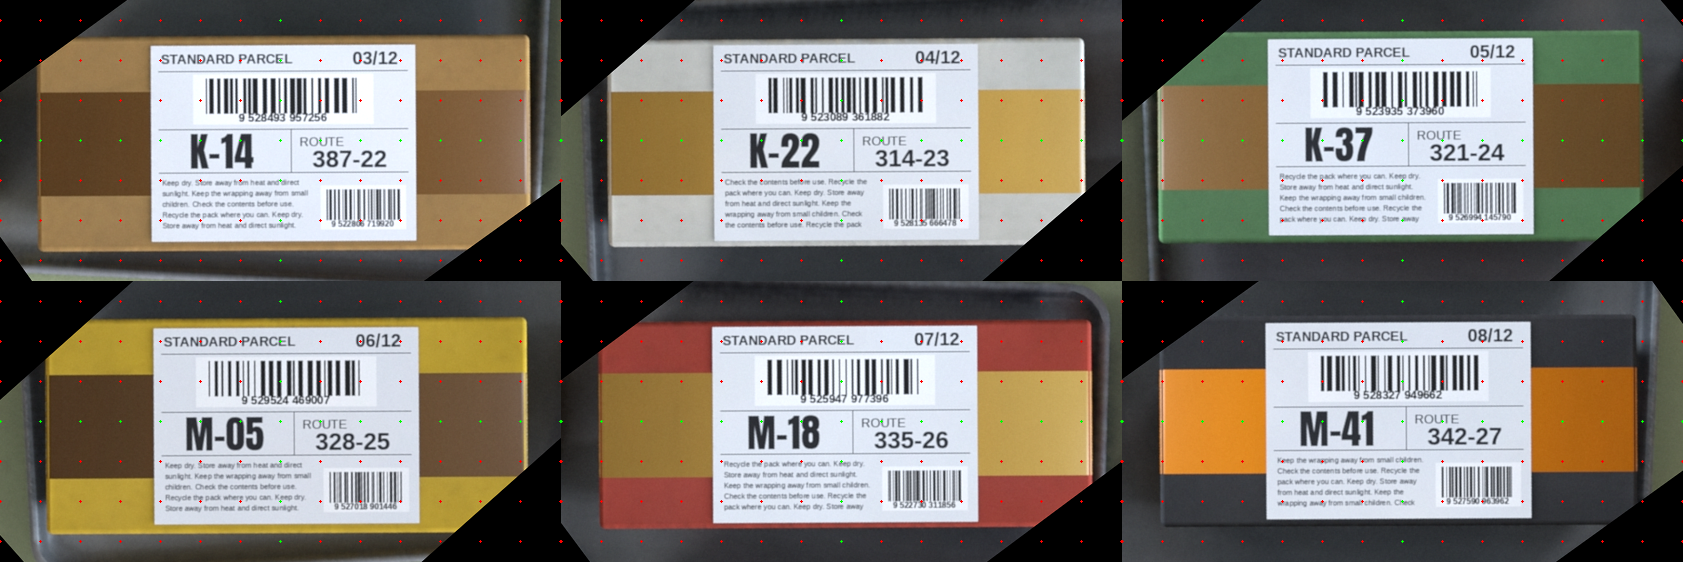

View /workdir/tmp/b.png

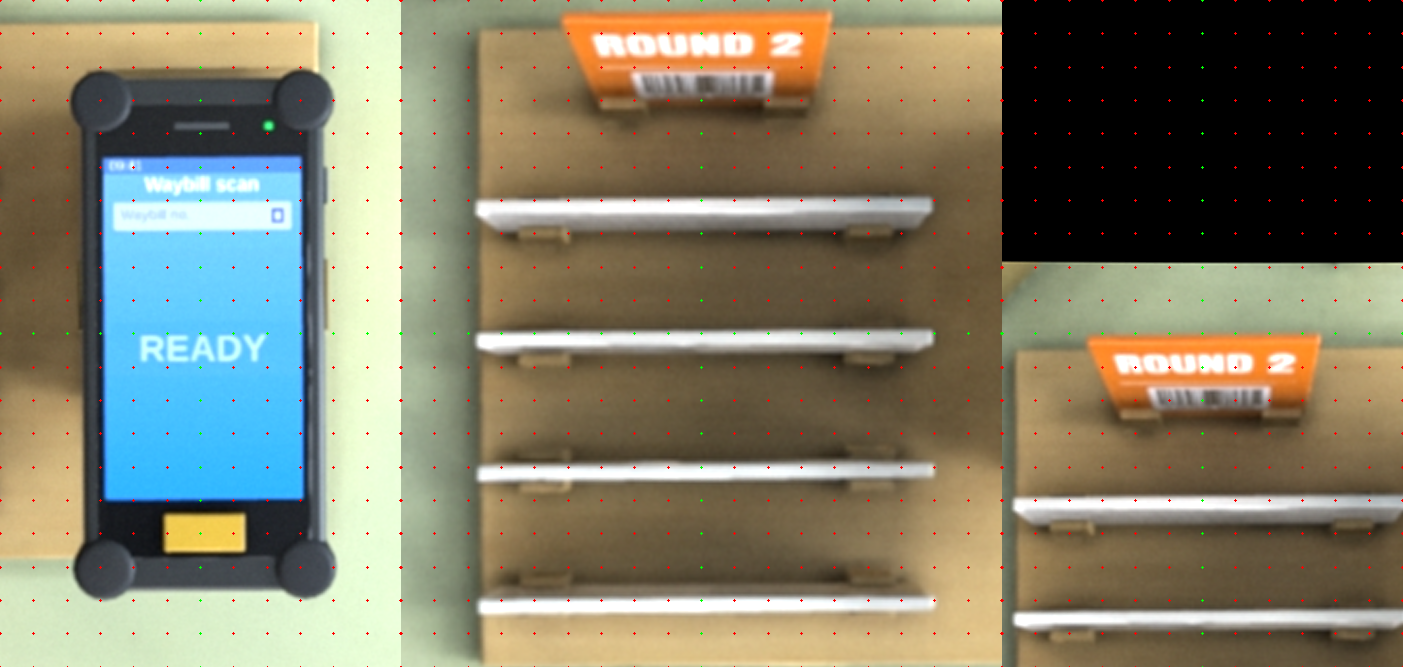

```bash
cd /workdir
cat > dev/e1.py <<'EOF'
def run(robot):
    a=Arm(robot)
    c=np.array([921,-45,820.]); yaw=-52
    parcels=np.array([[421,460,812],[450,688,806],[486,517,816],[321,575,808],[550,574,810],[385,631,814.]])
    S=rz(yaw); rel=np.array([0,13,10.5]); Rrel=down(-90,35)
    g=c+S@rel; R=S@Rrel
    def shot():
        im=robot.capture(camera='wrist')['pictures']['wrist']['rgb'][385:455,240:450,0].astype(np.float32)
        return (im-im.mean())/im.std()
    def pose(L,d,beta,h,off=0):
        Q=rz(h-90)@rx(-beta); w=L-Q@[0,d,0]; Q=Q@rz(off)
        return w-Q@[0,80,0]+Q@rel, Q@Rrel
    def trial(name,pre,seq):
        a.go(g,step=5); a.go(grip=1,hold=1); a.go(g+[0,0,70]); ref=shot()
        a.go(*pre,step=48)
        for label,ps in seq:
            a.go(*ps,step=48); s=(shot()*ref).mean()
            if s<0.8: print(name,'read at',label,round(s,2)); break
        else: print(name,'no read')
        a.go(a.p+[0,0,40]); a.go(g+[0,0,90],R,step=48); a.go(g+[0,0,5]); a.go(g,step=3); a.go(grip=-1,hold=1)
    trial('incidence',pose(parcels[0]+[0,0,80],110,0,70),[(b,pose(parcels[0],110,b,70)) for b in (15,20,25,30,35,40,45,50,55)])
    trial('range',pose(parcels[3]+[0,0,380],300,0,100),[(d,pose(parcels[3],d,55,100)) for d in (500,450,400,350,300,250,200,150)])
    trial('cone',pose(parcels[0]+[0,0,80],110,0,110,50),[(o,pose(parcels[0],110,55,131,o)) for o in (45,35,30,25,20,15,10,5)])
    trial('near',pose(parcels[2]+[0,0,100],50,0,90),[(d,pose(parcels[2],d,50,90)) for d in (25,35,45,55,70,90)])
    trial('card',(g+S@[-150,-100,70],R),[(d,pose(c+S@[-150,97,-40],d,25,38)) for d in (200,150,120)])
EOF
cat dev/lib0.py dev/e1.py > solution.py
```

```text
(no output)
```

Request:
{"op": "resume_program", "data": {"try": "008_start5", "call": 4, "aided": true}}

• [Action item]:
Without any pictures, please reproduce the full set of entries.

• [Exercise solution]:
View /workdir/tmp/b.png


```bash
cd /workdir
cat > dev/e1.py <<'EOF'
def run(robot):
    a=Arm(robot)
    c=np.array([921,-45,820.]); yaw=-52
    parcels=np.array([[421,460,812],[450,688,806],[486,517,816],[321,575,808],[550,574,810],[385,631,814.]])
    S=rz(yaw); rel=np.array([0,13,10.5]); Rrel=down(-90,35)
    g=c+S@rel; R=S@Rrel
    def shot():
        im=robot.capture(camera='wrist')['pictures']['wrist']['rgb'][385:455,240:450,0].astype(np.float32)
        return (im-im.mean())/im.std()
    def pose(L,d,beta,h,off=0):
        Q=rz(h-90)@rx(-beta); w=L-Q@[0,d,0]; Q=Q@rz(off)
        return w-Q@[0,80,0]+Q@rel, Q@Rrel
    def trial(name,pre,seq):
        a.go(g,step=5); a.go(grip=1,hold=1); a.go(g+[0,0,70]); ref=shot()
        a.go(*pre,step=48)
        for label,ps in seq:
            a.go(*ps,step=48); s=(shot()*ref).mean()
            if s<0.8: print(name,'read at',label,round(s,2)); break
        else: print(name,'no read')
        a.go(a.p+[0,0,40]); a.go(g+[0,0,90],R,step=48); a.go(g+[0,0,5]); a.go(g,step=3); a.go(grip=-1,hold=1)
    trial('incidence',pose(parcels[0]+[0,0,80],110,0,70),[(b,pose(parcels[0],110,b,70)) for b in (15,20,25,30,35,40,45,50,55)])
    trial('range',pose(parcels[3]+[0,0,380],300,0,100),[(d,pose(parcels[3],d,55,100)) for d in (500,450,400,350,300,250,200,150)])
    trial('cone',pose(parcels[0]+[0,0,80],110,0,110,50),[(o,pose(parcels[0],110,55,131,o)) for o in (45,35,30,25,20,15,10,5)])
    trial('near',pose(parcels[2]+[0,0,100],50,0,90),[(d,pose(parcels[2],d,50,90)) for d in (25,35,45,55,70,90)])
    trial('card',(g+S@[-150,-100,70],R),[(d,pose(c+S@[-150,97,-40],d,25,38)) for d in (200,150,120)])
EOF
cat dev/lib0.py dev/e1.py > solution.py
```

```text
(no output)
```

Request:
{"op": "resume_program", "data": {"try": "008_start5", "call": 4, "aided": true}}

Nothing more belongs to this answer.